31 Days of Cheese: Day 28 - The Exorcist Two
Oh my, what a mess. What an utter mess of a film. I mean how do you take the most successful Horror film of the era and mess it up this badly.
Well for one you have John Boorman, fresh off his epic disaster Zardoz direct.
Then add an obviously blotto Richard Burton, dress James Earl Jones up in a grasshopper suit and have a lot of scenes with blinking lights in people’s faces and behold! An utter mess from 1977 that ended up finishing second to Plan Nine From Outer Space in voting for the 1980 Golden Turkey Awards worst movie ever made (by only a few votes if memory serves).
Anyway the setting is that it’s a few years after the first film. Linda Blair, Regan has grown up a bit and is in New York. her mother – (the actor didn’t want to do the sequel) is away on location somewhere so she is being care for by Nurse Ratchet (well Louise Fletcher who needed to pay the bulls I guess) who is some kind of doctor for kids and some other woman who acts creepy and weird before she sets herself on fire at the end of the film (an idea that came to me once or twice while watching this mess).
Anyway enter Father Lamont (Richard Burton) who seems to be looking for scotch but actually is investigating Regan’s exorcism. There is some nonsense early on about feuding inside the Church but it’s very quickly dropped and we shall drop it too. Meantime Nurse Ratchet (I’m going to call her that, it’s fun) has invented or is using this machine where two people stare at blinking lights and synch their minds while hypnotized. It’s a massively stupid idea.
Really, watching lights flash on and off on the faces of Richard Burton and Linda Blair does not gripping cinema make.
And then as if the drugs have kicked in the film wanders over this rather pointless story about Kokumo who has power to calm locusts or something that the demon Pazuzu doesn’t like so it possesses him as it would Linda later on.

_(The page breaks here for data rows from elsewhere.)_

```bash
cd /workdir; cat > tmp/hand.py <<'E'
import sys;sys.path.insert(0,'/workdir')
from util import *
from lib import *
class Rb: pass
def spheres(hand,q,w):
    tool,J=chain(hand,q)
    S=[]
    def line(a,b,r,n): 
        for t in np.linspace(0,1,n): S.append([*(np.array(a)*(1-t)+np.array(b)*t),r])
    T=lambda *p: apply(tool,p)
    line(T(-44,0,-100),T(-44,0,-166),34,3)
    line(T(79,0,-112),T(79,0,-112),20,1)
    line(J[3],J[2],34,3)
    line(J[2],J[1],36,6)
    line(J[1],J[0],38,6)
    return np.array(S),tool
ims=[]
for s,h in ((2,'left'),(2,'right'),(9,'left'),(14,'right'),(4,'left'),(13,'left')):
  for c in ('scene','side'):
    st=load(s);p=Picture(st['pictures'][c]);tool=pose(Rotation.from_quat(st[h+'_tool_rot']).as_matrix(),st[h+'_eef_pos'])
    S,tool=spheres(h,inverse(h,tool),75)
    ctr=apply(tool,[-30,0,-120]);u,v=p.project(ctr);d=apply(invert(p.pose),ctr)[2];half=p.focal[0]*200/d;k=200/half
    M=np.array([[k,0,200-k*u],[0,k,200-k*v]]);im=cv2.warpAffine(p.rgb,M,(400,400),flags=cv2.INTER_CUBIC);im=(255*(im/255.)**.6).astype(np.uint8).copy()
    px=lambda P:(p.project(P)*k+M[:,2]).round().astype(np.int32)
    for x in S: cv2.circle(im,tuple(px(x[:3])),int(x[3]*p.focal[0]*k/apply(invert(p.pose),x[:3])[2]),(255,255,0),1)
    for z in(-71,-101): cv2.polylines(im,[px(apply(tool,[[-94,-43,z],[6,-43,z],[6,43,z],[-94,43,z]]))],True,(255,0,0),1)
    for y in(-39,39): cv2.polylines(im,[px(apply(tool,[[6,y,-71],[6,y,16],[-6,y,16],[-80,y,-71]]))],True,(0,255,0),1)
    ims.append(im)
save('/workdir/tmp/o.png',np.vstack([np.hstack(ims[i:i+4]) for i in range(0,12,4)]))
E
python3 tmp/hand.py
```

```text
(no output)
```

We then see the Father from the first film as young man climb up some cliff to church in Africa (several folks fall to their death as they climb the cliffs. Would it have killed them to set up a rope ladder? ) and he rids Kokumo of the demon.
Lamont convinced that the demon is still inside Linda somewhere goes to Africa where he meets James Earl Jones dressed as a locust. He then turns into a scientist who is an expert on locusts (and can I say that insects, even lots of them do not gripping cinema make either?). And the viewer’s brain turns to mush.
There is a final confrontation back in Georgetown where Linda is split into the good Linda and the bad Linda the bad Linda is supposed to kind of a hottie. It’s not well right, there really is an icky quality to it and there is an uncomfortable moment were Lamont starts snogging with the bad Linda. But then the room is full of bugs and explosions and Lamont rips the heart out of the bad Linda and the good Linda calms the bugs and I die inside a bit.
Then Nurse Ratchet realizes that only Father Lamont can protect Linda and as they walk away the house bursts into flames.
I’ve read that at the premier of the film people were throwing things at the screen as the film ended. I’m not surprised. I was throwing things at my own TV.
Enjoy with a cheese sandwich and a lot of scotch. I understand you can get grasshoppers as a food but really.